O Ensino de História na encruzilhada: dos desafios às possibilidades da sala de aula

Patrícia Bastos de Azevedo, UFRRJ – Universidade Federal Rural do Rio de Janeiro

Maria Aparecida da Silva Cabral, UERJ – Universidade do Estado do Rio de Janeiro

O momento presente é complexo e desafiador, pois a educação está sob forte ataque. (NETO e SILVA, 2017; PENNA, 2017; SEFFNER, 2017). Especificamente no campo da história ensinada para crianças e adolescentes, em processos de escolarização, há uma intensa batalha por versões sobre a história recente do país, que envolve o golpe civil-militar em 1964 e a ditadura que se instalou no Brasil por vinte e um anos. (GREEN, 2017).
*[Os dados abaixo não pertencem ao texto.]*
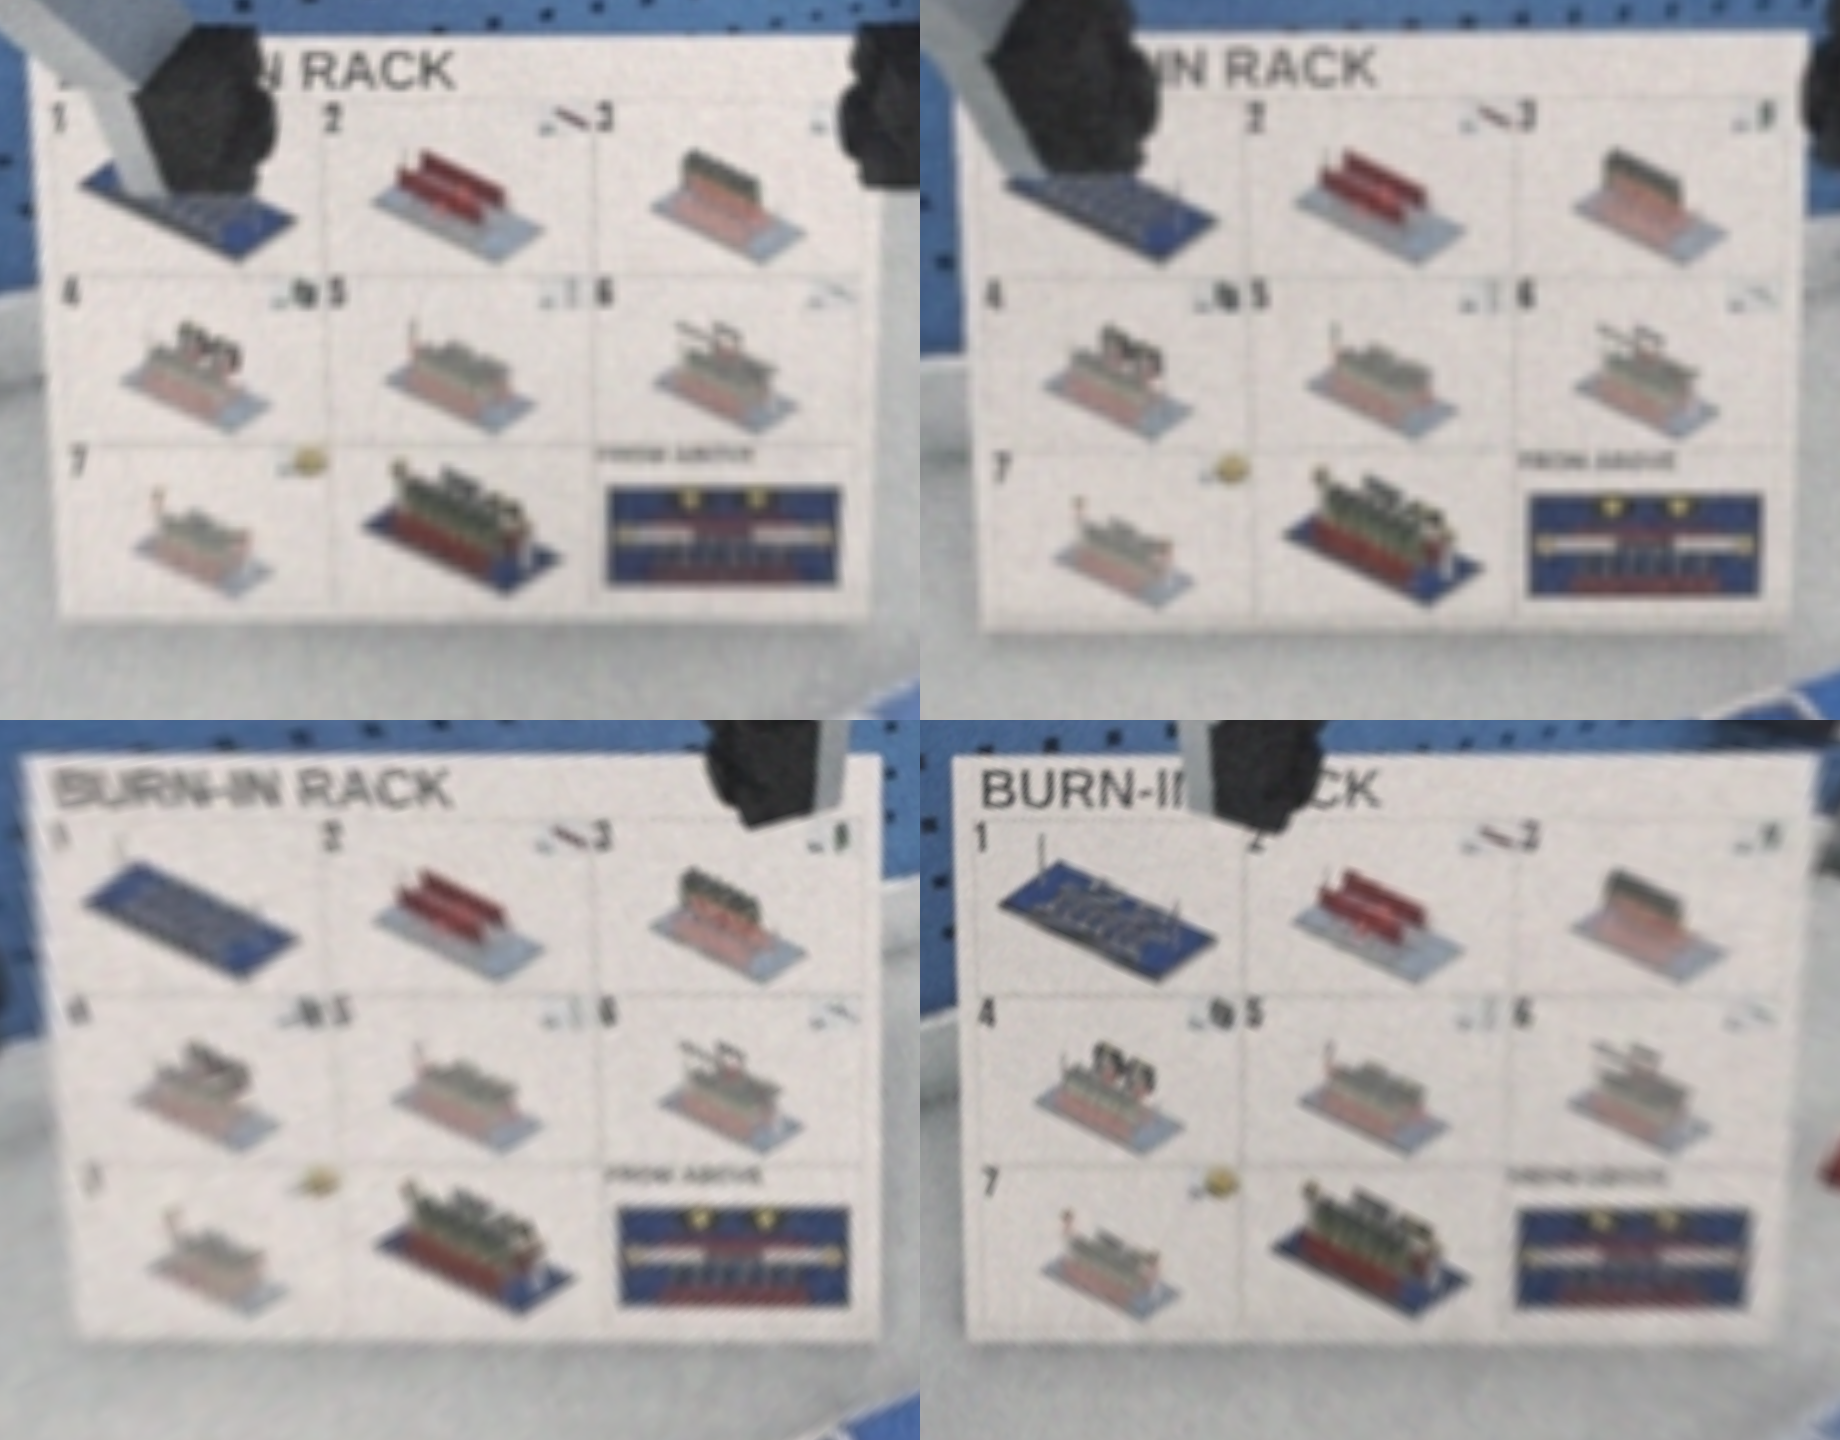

Nesse cenário, a sala de aula, espaço privilegiado da ação do professor e do ofício de ensinar, tem sido alvo constante de críticas e ofensivas por parte de setores reacionários, que alinhados a uma ideologia neoliberal e de ultradireita, vêm ganhando força social desde as manifestações de 2016, ao ocuparem postos no legislativo e no executivo. Apesar de essa ambiência política se mostrar como desoladora, os profissionais da educação têm resistido e impulsionado ações que têm desmistificado o discurso autoritário e tecnicista em torno das práticas educativas e dos processos de ensino e aprendizagem. Nesse sentido, pensar os desafios e as possibilidades da sala de aula torna-se premente, necessário e contra-hegemônico. O objetivo desse GPD é promover debates e reflexões decorrentes de pesquisas acadêmicas vinculadas aos campos da Educação e da História, que elegem a sala de aula como temática aglutinadora dos múltiplos saberes e fazeres dos professores de História (AZEVEDO, 2018); (CABRAL, 2018). Pretende-se focalizar os desafios e as possibilidades como elementos de convergência e disparadores de nossa interlocução, buscando coletivamente a produção de outras vias frente ao avanço do pensamento conservador, que produz limitações e entraves ao fazer pedagógico no micro espaço que é cada sala de aula pelo Brasil. Para isso, este GPD acolhe investigações sobre a construção dos saberes históricos em sala de aula, o protagonismo infanto-juvenil na aprendizagem da História, a elaboração de materiais didáticos diversos na produção do conhecimento histórico escolar e a proposição de sequências didáticas nas aulas de História. O diálogo e o conhecimento de realidades outras podem potencializar e fortalecer a prática docente no âmbito escolar. Muitas das ações teórico-práticas tanto na Educação Básica, como na Superior (graduação e pós-graduação) tidas como exitosas vêm sendo materializadas no desafio cotidiano do ensinar, sendo assim, devem ser valorizadas, divulgadas e problematizadas.